Schon in der Vergangenheit gab es hier eine klare Besserstellung der Großräume Düsseldorf, Hamburg, Berlin, Stuttgart und München. Auch Wiesbaden und Mainz kommen noch gut weg. Schwach von der Demografie betroffen sind einzelne westliche Regionen wie die Eifel, schlimm wird es aber für den Nordosten: Teile von Brandenburg, Sachsen-Anhalt und vor allem Mecklenburg-Vorpommern dünnen aus. Und nach den jüngsten Vorhersagen noch stärker als bislang vermutet.

Auf vielen Politikfeldern haben die einzelnen Ministerien dem federführenden Innenministerium eine Erfolgsliste ihrer Arbeit geschickt. Devise: Problem erkannt, Gegenmaßnahmen auf dem Weg. Von Spätstarterinitiativen für junge Menschen ohne Ausbildung über "KitaPlus"-Programme mit neuen Öffnungszeiten und Sprachangeboten bis hin zu Freistellungen für pflegende Angehörige.
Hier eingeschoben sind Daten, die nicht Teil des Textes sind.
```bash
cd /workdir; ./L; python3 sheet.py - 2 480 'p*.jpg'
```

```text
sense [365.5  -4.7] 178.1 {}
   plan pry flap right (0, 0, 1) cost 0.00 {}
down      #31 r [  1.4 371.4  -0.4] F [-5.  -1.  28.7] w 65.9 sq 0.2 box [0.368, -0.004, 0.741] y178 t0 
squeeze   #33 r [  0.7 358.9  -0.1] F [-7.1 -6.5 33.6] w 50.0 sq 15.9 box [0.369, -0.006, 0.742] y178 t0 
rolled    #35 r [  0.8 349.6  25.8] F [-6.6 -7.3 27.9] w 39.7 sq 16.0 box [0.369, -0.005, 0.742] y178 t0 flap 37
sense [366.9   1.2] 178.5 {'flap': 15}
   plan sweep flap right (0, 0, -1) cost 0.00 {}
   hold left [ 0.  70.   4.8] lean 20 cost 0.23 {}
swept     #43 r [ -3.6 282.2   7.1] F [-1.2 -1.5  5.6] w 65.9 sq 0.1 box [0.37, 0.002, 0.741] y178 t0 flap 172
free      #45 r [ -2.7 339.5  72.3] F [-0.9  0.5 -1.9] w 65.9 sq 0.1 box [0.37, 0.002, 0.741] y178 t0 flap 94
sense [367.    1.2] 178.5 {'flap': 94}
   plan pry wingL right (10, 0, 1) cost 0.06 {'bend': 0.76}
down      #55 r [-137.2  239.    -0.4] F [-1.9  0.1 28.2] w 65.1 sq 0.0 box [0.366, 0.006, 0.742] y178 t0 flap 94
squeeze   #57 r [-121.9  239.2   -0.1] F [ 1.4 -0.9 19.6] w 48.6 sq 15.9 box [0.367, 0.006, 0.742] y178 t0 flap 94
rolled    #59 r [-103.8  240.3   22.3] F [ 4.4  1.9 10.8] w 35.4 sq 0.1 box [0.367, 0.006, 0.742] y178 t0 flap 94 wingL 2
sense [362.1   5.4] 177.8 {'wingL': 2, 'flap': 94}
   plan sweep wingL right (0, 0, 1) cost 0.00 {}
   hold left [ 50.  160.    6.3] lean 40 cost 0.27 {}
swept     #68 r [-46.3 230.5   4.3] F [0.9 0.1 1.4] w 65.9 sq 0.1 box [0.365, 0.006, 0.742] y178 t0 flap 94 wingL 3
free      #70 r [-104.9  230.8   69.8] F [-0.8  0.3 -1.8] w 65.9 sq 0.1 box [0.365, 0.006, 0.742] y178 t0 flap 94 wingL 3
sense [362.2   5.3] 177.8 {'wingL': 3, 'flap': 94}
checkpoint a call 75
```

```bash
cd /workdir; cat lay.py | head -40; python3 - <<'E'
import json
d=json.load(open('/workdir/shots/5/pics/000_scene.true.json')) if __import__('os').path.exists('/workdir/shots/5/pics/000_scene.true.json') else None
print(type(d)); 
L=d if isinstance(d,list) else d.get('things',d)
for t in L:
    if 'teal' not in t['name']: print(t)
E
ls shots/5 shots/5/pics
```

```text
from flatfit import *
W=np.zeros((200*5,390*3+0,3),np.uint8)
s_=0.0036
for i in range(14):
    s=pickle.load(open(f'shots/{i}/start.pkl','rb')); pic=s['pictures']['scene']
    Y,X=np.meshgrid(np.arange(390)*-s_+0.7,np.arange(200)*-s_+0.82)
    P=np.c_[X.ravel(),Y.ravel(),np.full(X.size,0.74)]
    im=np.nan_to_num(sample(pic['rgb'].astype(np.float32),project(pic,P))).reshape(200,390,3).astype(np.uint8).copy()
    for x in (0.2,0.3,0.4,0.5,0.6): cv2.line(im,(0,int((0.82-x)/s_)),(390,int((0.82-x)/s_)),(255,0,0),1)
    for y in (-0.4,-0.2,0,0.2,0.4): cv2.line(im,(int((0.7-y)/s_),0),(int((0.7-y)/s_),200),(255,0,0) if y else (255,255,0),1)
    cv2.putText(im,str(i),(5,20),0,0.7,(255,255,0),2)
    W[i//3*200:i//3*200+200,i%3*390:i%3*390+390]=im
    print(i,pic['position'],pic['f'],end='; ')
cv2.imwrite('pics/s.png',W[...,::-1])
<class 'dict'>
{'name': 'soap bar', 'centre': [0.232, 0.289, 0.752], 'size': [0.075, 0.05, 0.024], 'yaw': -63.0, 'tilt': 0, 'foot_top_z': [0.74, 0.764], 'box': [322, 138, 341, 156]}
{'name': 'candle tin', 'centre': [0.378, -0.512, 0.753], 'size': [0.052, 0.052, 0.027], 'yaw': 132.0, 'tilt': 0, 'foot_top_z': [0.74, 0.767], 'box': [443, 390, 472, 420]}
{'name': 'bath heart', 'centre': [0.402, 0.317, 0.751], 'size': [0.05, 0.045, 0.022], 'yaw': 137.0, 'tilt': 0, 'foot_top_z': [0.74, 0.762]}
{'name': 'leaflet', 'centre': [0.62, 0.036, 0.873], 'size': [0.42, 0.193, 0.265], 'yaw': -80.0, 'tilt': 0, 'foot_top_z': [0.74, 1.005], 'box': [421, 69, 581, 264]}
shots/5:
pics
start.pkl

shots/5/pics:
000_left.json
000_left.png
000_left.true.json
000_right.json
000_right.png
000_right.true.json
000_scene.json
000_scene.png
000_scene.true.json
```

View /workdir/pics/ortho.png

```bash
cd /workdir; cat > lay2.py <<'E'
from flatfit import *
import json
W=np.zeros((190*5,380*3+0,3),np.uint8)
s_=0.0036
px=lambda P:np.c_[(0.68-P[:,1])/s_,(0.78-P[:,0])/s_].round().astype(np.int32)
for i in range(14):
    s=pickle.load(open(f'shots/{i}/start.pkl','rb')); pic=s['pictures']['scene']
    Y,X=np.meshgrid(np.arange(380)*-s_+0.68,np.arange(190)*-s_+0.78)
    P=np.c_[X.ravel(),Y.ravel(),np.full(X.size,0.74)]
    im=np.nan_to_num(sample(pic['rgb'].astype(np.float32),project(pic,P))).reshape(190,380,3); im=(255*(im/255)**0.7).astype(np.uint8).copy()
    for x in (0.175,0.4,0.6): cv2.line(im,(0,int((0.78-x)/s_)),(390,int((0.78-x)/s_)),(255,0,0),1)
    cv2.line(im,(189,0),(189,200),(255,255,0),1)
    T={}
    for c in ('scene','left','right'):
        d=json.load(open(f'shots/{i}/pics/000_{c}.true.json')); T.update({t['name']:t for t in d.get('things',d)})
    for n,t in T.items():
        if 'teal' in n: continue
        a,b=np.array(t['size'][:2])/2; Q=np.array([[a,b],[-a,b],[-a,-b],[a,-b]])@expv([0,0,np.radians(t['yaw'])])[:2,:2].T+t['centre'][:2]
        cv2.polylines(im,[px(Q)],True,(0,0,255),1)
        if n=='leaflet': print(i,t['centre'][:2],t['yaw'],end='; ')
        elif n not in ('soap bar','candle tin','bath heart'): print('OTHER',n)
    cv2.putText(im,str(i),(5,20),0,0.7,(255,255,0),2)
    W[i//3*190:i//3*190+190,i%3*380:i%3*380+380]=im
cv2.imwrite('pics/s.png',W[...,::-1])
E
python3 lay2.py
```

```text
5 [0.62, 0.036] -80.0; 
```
Zwischen den Zeilen werden jedoch zahlreiche Defizite deutlich. So bei den "Arbeitskräfteengpässen", die schon in einzelnen Regionen und Branchen sichtbar würden. Und auch die Erkenntnis, wonach künftig pro Jahr 350.000 neue Wohnungen nötig sind, bricht sich an der Wirklichkeit: Diese Zahl ist von 2014 bis 2015 gerade einmal von 245.000 auf 248.000 gestiegen — und damit nach den Tiefstwerten in der Zeit davor weit unter Plan. Mit allen Konsequenzen für knappen Wohnraum und steigende Mieten.